In "Falls jemand fragt, wer wir waren" begleiten wir Tilla über eine kurze Zeitspanne Anfang 1953. Wir gehen mit ihr durch die Straßen von Halle, die geprägt sind von Industrie und Armut. Dabei springen wir durch die Monate, erleben einerseits ihre erste Begegnung mit Rena, der sie sich sofort verbunden fühlt, und ihrer verzweifelten Suche nach ihr.
Tilla ist es gewohnt zu schweigen, nicht hinzusehen und auf keinen Fall zu fragen. So kennt sie es, aus der Schule, aus der kleinen Wohnung daheim, von ihren Freundinnen. Bei ihrer Suche muss sie nachhaken, unbequem sein und dabei feststellen, dass nichts ist, so wie es scheint. Man spürt beim Lesen in jeder Zeile, wie das Schweigen auf Tilla drückt. Wie sehr sie und die Bevölkerung es aus der Zeit des Nationalsozialismus gelernt haben, nichts zu sehen, wissen oder denken und damit den perfekten Nährboden für den Kommunismus geschaffen haben. Ich habe das Gefühl, ein Stück weit verstanden zu haben, was mir bis dahin unverständlich war.
Tilla hat auch Rena kaum etwas gefragt, hingenommen, was sie erzählt hat, und jetzt muss sie feststellen, dass alles, was Rena ihr erzählt hat, nur Schein ist. Für mich eine Szene, die das besonders deutlich macht und symbolisch für Renas Auftreten ist: Tilla fährt zu dem Haus, in dem Rena angeblich wohnt - und muss feststellen, dass es zerbombt ist, nur die Außenmauer ist intakt, der Rest ist vollkommen zerstört. Doch Tilla hat bis dahin nie einen Blick hinter die Fassade geworfen.

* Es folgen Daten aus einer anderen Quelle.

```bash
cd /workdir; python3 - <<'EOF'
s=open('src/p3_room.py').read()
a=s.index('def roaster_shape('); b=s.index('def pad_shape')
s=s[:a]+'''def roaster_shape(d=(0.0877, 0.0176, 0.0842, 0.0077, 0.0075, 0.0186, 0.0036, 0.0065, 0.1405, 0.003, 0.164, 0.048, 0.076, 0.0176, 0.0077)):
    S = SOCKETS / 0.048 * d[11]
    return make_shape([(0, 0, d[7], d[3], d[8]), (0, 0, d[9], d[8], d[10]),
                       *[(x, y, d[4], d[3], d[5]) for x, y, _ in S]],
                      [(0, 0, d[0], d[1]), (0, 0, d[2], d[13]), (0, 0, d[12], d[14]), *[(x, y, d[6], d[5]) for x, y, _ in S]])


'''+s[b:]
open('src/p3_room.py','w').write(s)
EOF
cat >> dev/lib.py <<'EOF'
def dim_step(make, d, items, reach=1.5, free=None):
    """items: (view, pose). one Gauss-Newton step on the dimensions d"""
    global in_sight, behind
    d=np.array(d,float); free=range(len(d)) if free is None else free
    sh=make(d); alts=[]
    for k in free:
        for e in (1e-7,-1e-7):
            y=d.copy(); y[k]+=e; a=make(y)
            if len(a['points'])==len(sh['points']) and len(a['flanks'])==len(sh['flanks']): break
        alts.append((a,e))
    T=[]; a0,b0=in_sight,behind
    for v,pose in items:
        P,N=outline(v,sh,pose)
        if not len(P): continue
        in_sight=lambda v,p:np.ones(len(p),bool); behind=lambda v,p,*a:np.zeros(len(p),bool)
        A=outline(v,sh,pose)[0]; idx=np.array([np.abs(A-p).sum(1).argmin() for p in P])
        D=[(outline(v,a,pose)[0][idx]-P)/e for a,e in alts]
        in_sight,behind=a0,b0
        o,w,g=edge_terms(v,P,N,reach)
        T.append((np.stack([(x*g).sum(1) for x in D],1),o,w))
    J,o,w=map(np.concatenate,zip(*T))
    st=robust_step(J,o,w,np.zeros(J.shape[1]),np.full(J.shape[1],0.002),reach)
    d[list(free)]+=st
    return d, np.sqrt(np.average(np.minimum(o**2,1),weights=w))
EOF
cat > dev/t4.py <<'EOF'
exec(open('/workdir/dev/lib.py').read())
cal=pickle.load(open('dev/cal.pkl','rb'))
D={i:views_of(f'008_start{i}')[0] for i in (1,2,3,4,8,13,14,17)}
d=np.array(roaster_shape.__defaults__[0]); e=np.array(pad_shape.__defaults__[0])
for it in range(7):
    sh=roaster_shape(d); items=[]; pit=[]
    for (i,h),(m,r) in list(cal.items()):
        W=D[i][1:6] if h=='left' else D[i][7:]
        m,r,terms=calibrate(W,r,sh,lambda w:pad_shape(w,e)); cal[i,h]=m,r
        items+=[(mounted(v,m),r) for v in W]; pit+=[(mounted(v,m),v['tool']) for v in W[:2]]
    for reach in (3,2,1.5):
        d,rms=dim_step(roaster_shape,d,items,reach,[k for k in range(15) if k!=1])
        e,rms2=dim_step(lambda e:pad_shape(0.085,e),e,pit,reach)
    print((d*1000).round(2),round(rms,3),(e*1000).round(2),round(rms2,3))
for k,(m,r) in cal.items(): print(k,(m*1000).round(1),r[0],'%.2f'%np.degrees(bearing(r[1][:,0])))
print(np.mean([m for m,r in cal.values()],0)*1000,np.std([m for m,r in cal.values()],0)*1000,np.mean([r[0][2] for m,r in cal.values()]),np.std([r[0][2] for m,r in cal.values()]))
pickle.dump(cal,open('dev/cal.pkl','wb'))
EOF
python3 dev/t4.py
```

Wie die Autorin im Nachwort schreibt, sind die historischen Fakten, das Leben in Halle an der Saale Anfang 1953 authentisch geschildert. Es tat mehr als einmal weh beim Lesen, auch und gerade wie die Nachwirkungen des zweiten Weltkriegs sich auf das Familienleben auswirkten, wie traumatisiert die Väter zurückgekommen sind. Und wie wenig die Kinder über die eigenen Eltern, ihre Vergangenheit und ihre Taten wussten.
Perfekt eingefangen auch der wachsende Unmut der Bevölkerung, der Arbeiter, der im Juni-Aufstand gipfelte. Für mich erschreckend, wie dieser niedergeschlagen wurde, und wie wenig Folgen er hatte, wie lange sich die DDR nach diesem kollektiven Aufschrei hielt.
"Falls jemand fragt, wer wir waren" ist ein sehr bewegendes, berührendes Buch, das mir mehr als einmal die Tränen in die Augen trieb. Es war geschichtlicher als erwartet, dennoch geprägt von der Freundschaft der beiden jungen Frauen. Gerade dass einiges, vor allem bei Rena, bis zuletzt im Dunkeln bleibt, hat mir gut gefallen.
Fazit:
Zwei Mädchen in der jungen DDR, eine intensive Freundschaft, eine Stadt in Aufruhr - sehr wertvoll!